男性の栄養士

栄養士は女性の仕事?

看護の仕事をする人を、以前は「看護婦」と呼んでいましたが、現在は「看護師」と呼び方が変わっていることをご存知でしょうか。
これには、看護の仕事は女性が行うものという風潮がありましたが、男女共同参画社会基本法が施工されたように、現在は性別に関係なく個人の職業を尊重しようという価値観に変わってきています。

栄養士と聞くと女性を連想する方も多いと思いますが、最近では男性が栄養士を目指すことも珍しくありません。
資格の名前こそ栄養士や管理栄養士のままで変化はありませんが、時代が流れるに従って、男性も栄養士の仕事を担うようになってきているのです。

しかし、価値観の変わったとはいえ、以前のように栄養士は女性の仕事という考え方もまだ残っているため、女性栄養士の占める割合が高いという現実もあります。
都市部では、管理栄養士の男女比率は少し女性が多い程度ですが、都会から離れるにつれて女性の栄養士さんの方が多いという特徴もあります。
実際に栄養士として働きたい方は、女性との付き合いを上手にしなければならないことも覚悟しなければならないでしょう。

性別で仕事に差はあるのか?

男性の管理栄養士でも女性の管理栄養士でも、基本的には業務の内容に変化はありません。
例えば、献立を考え、調理担当者に栄養指導や清掃指導をすることも同じですし、食材の仕入れに関する業務でも男女で変わりありません。
それでもあえて違いを挙げるのならば、男性の場合は力仕事を頼まれがちになることです。

職場にもよりますが、栄養士は大量の食事を出すことが仕事ですので、調理をする際には食材も大量に必要になります。
あまりにも重い荷物を運ぶこともあるため、その時には男性の力も必要になるでしょう。
また、男性は機械に詳しい方が女性よりも多い傾向にあるため、機械のトラブルに遭遇しても、男性自身で解決することも。これも男性特有の仕事になるといえます。

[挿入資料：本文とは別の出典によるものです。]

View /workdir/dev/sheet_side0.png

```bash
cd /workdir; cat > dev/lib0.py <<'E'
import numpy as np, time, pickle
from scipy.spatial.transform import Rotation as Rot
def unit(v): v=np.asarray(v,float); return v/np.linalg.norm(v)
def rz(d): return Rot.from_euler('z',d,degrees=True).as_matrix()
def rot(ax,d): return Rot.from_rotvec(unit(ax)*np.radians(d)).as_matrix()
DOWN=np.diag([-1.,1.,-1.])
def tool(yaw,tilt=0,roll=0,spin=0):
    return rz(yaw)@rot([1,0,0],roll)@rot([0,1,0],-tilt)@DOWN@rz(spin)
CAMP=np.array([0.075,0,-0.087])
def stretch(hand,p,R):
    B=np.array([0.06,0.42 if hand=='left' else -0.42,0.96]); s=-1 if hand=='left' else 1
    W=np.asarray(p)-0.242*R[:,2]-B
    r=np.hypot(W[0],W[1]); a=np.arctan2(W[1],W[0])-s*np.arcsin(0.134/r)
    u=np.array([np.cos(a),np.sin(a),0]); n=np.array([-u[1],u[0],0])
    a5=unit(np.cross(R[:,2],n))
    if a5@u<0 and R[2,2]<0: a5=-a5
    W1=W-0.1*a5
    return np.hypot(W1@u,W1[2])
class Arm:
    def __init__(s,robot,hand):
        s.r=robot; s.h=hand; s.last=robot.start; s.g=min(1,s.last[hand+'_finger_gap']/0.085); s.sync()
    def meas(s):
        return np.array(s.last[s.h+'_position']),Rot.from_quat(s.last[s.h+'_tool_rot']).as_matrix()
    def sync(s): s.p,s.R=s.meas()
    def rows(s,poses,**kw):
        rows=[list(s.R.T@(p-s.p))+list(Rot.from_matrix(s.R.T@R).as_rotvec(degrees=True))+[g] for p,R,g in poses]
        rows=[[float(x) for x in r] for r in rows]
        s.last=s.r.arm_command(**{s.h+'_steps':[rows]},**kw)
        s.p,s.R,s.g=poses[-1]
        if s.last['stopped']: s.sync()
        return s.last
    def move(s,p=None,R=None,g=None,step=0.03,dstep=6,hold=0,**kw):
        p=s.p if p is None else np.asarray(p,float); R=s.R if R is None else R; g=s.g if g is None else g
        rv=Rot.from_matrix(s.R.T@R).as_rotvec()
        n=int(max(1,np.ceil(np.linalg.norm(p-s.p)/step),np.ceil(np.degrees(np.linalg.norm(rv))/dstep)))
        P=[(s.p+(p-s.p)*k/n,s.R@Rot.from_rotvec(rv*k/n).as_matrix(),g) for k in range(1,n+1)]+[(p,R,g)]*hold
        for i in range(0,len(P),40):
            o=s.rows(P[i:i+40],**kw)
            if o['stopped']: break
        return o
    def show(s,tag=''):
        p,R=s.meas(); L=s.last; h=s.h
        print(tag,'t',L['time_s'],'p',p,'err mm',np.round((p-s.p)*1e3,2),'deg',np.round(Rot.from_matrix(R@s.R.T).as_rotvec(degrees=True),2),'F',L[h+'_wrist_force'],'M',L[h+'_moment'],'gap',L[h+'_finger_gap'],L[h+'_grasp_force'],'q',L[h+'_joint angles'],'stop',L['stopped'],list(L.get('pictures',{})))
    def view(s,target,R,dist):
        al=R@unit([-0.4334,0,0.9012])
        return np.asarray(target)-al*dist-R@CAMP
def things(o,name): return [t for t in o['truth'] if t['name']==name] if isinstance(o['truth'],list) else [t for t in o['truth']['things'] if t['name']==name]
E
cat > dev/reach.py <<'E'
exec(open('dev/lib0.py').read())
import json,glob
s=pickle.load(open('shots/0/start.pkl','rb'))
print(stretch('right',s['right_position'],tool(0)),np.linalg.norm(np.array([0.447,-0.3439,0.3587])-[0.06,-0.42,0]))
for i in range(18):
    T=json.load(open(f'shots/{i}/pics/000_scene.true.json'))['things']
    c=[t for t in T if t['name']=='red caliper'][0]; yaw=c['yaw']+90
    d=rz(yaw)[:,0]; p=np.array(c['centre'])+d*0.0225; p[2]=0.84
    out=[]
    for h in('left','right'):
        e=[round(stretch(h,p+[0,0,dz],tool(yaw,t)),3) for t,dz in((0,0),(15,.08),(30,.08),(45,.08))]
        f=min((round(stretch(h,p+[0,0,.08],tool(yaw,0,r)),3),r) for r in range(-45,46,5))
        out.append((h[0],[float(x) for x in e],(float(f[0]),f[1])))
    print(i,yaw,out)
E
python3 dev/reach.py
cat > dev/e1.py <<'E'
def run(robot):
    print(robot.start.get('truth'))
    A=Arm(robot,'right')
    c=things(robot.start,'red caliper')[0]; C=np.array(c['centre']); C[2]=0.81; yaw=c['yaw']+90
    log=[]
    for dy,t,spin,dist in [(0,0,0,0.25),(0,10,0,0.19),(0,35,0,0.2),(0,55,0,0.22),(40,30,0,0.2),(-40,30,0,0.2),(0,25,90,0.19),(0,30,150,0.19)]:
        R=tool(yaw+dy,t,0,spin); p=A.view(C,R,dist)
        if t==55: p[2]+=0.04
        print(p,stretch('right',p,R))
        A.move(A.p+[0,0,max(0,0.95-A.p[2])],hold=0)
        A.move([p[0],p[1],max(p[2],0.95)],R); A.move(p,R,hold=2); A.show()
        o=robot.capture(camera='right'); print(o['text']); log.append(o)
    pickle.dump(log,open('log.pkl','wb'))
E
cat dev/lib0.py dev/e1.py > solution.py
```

次に給料についてですが、これは男性でも女性でもあまり変わりはありません。

ただし、女性の場合は出産や子育てをする人が多く、なかなか仕事を長く続けられないケースがあります。そのため、出世は難しいとされていますが、その点男性の栄養士ではそういった懸念もありませんので昇進しやすいという特徴があります。
出世をすれば当然給料もある程度は上がりますので、女性と比較して男性の方が給料は上がりやすいということだけは事実です。

男性栄養士のメリット・デメリット

男性は、理論的な思考が得意という人やリーダシップ能力の高い傾向があります。
このことから男性の栄養士さんが職場に入ると、女性だけの職場よりも効率的に仕事をこなせたり統率の取れた仕事ができたりするというメリットがあります。
それに対しデメリットとしては、地方では男性の栄養士を雇ったことがないという短絡的な理由によって採用されない場合があることが挙げられると思います。

ほかにも、力仕事が多くなりがちな男性栄養士さんでは、労働面でツラくなることが多いといえます。また、栄養士の給料は現在も低いため、そこに不満を感じてしまうかもしれません。